String(3pm)           User Contributed Perl Documentation          String(3pm)

NAME
       Unicode::String - String of Unicode characters (UTF-16BE)

SYNOPSIS
        use Unicode::String qw(utf8 latin1 utf16be);

        $u = utf8("string");
        $u = latin1("string");
        $u = utf16be("\0s\0t\0r\0i\0n\0g");

        print $u->utf32be;   # 4 byte characters
        print $u->utf16le;   # 2 byte characters + surrogates
        print $u->utf8;      # 1-4 byte characters

DESCRIPTION
       A "Unicode::String" object represents a sequence of Unicode characters.
       Methods are provided to convert between various external formats
       (encodings) and "Unicode::String" objects, and methods are provided for
       common string manipulations.

       The functions utf32be(), utf32le(), utf16be(), utf16le(), utf8(),
       utf7(), latin1(), uhex(), uchr() can be imported from the
       "Unicode::String" module and will work as constructors initializing
       strings of the corresponding encoding.

       The "Unicode::String" objects overload various operators, which means
       that they in most cases can be treated like plain strings.

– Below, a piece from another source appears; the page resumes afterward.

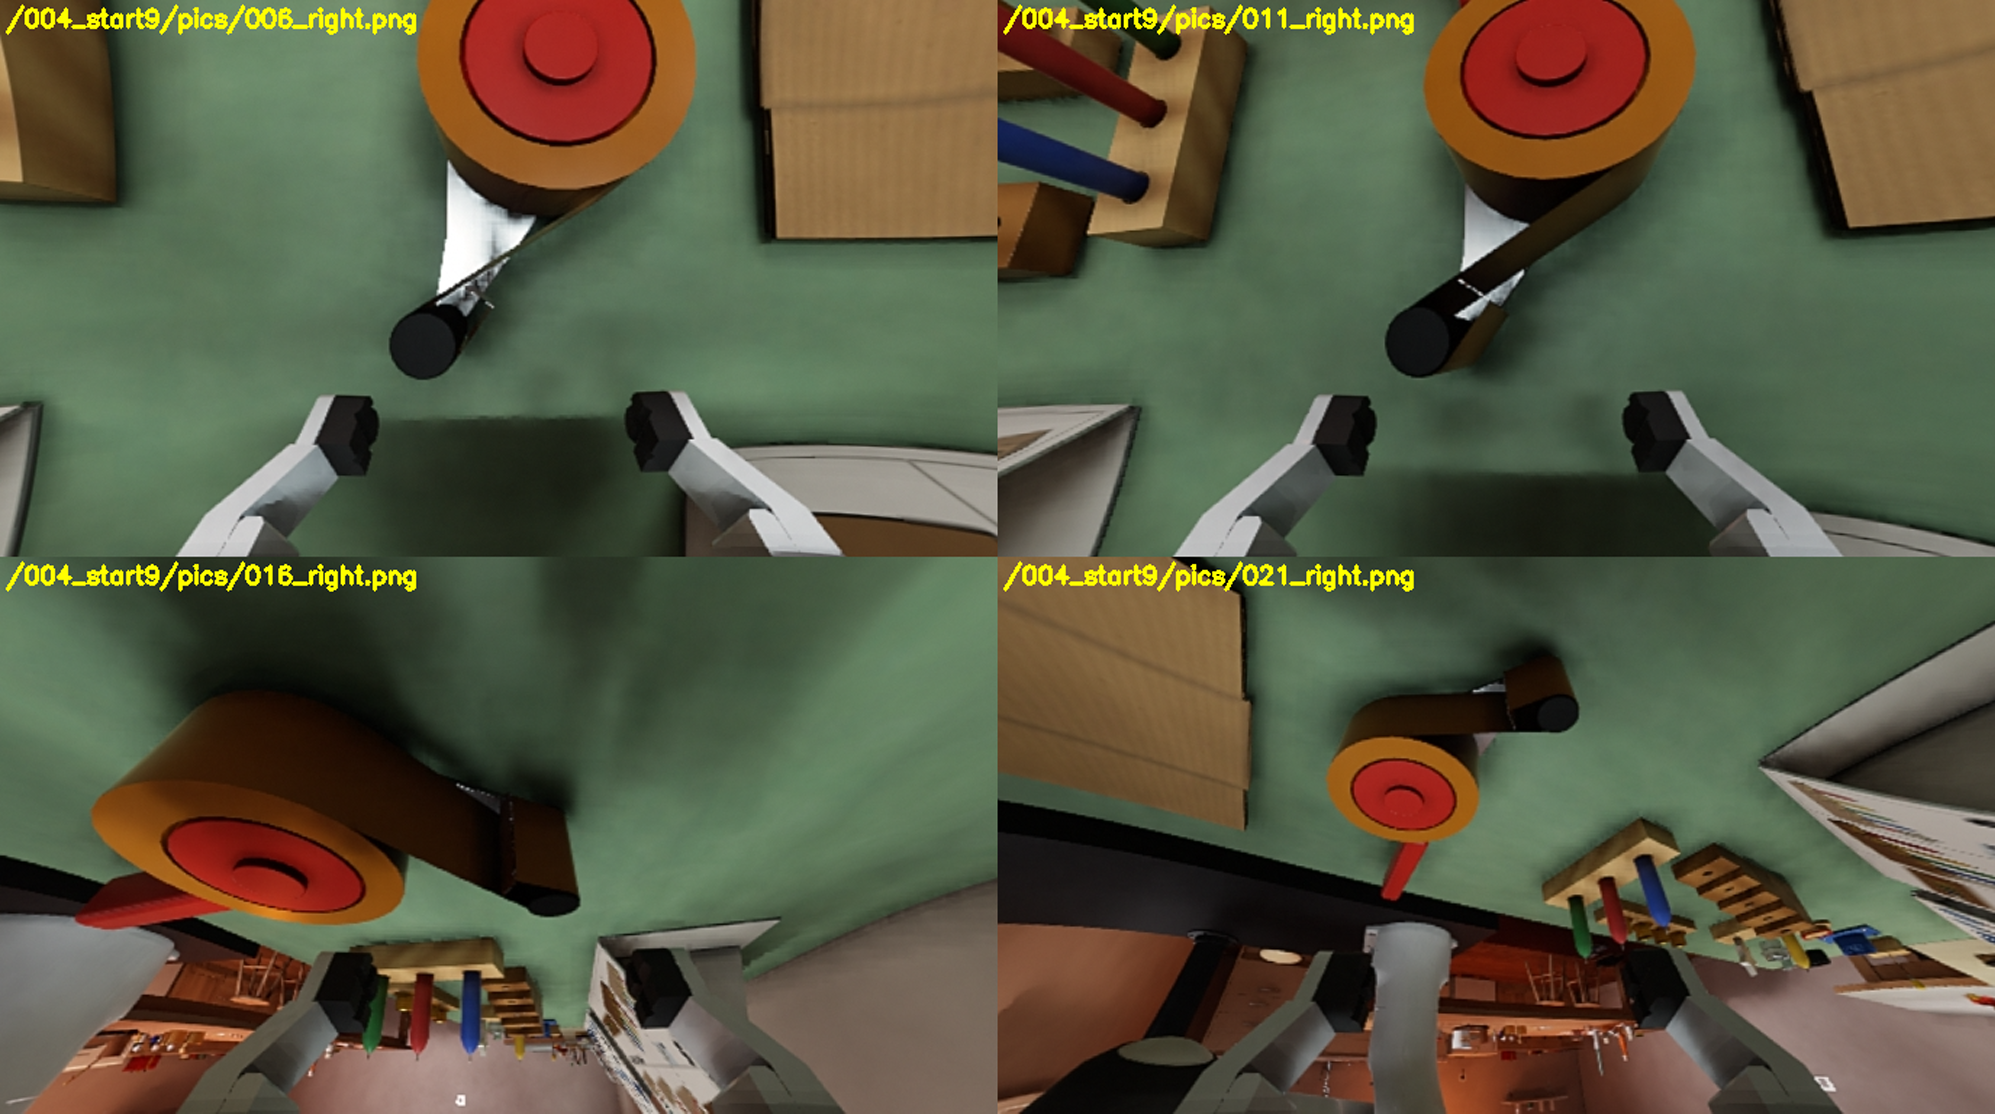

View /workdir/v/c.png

       Internally a "Unicode::String" object is represented by a string of 2
       byte numbers in network byte order (big-endian). This representation is
       not visible by the API provided, but it might be useful to know in
       order to predict the efficiency of the provided methods.

   METHODS
   Class methods
       The following class methods are available:

       Unicode::String->stringify_as
       Unicode::String->stringify_as( $enc )
           This method is used to specify which encoding will be used when
           "Unicode::String" objects are implicitly converted to and from
           plain strings.

           If an argument is provided it sets the current encoding.  The
           argument should have one of the following: "ucs4", "utf32",
           "utf32be", "utf32le", "ucs2", "utf16", "utf16be", "utf16le",
           "utf8", "utf7", "latin1" or "hex".  The default is "utf8".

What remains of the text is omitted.